The voices of my departed are an endless song in my head. They move my hands across the keyboard and fill my nights with dreams. I’m their child left behind whom they watch with great concern and extraordinary love – holding back when they long to help, staying quiet when I take a wrong turn, letting me learn my lessons like a child learns to walk by falling down and getting back up again.
From the moment I met Paul under the white-hot streetlight, silver halo wrapped around his head, eyes ripped from a vivid ocean blue sky – I knew I belonged with him. How gracefully he saw me, stroking my hair to find perfection in every flaw, seeing beauty in every crease. He laid his hands upon my soul and loved me.
We shared such joy in our escapades; the long hikes to climb ridiculous peaks, the God talks, the movies that made us laugh and cry. With his dreams wrapped inside my heart I saw our future unfold. This love would be a resting place for me – somewhere I felt safe from a world where my gifts pushed me too far to the left of normal. I needed his arms around me to dig in – to create our white picket fence life. Together we would find a way to make this realm our own, do our good work and thrive. He made me happy every day.
Did I know he would die soon? I’m intuitive. Why didn’t I see it?
It came to me in so many ways so that I would be prepared. Yet being the hard-headed child I was, I fought against each divine reveal; the look on the technician’s face the day they scanned Paul’s liver, how that film was lost and never found again, the misdiagnosis that made no sense. On our first hospital stay, a man Paul’s age, dying of end-stage colon cancer, was wheeled in to be our roommate. While Paul was still learning what it meant to have a tumor in his intestines, this dying young man and his desperate wife (named Sue) gave us a glimpse into a future we didn’t want to see. We quickly asked to be moved to a different room.

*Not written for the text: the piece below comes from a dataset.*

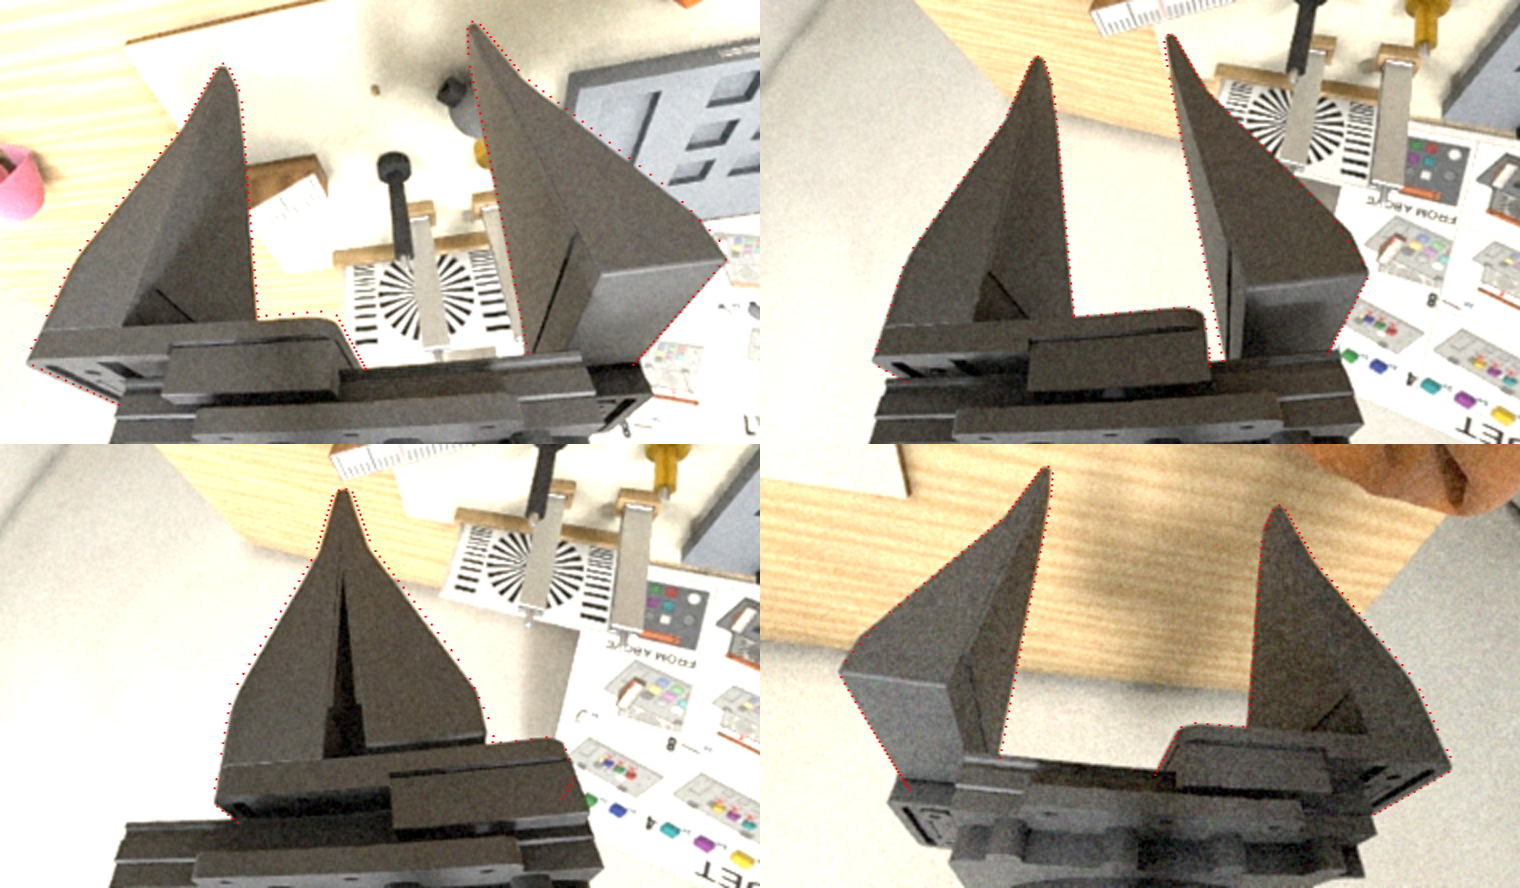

And what if I HAD heeded the signs, would it have helped? I’m sure I could have been more graceful. I could have moved our bed down from the upstairs bedroom sooner. I didn’t need to throw my glass of iced tea against the wall the night the canister leaked bile all over the sheets. So dramatic. But my perfect future was slowly and painfully being ripped from my hands. Our white picket fence was crumbling.
Did Paul know where the journey would take us? How it would end up here with me speaking to you? He spoke in riddles at the end – telling me I was gifted – demanding that I not waste my life grieving for him. He made impossible demands on my heart.
I must have been the baby soul of our posse – struggling to keep up with those I loved. When they asked for a volunteer to drop into the physical realms and accomplish something hard, to be strong and help raise the limits of consciousness, I must have raised my hand – not really knowing what it entailed. But knowing I had to do something big and vast and brave – or be left behind. I remember someone telling me I had a courageous heart; it was just a whisper and then I was gone. How many hours have been wasted here in my pity? It’s hard to tell. But all that matters is before I leave this lifetime, before it’s done, YOU have heard me.
Sue, this is such a beautiful and heartfelt post. Thank you so much for being brave enough to reveal your deepest heart. I am so touched. I love your writing, your books…keep sharing your gifts my friend. We are all better for it.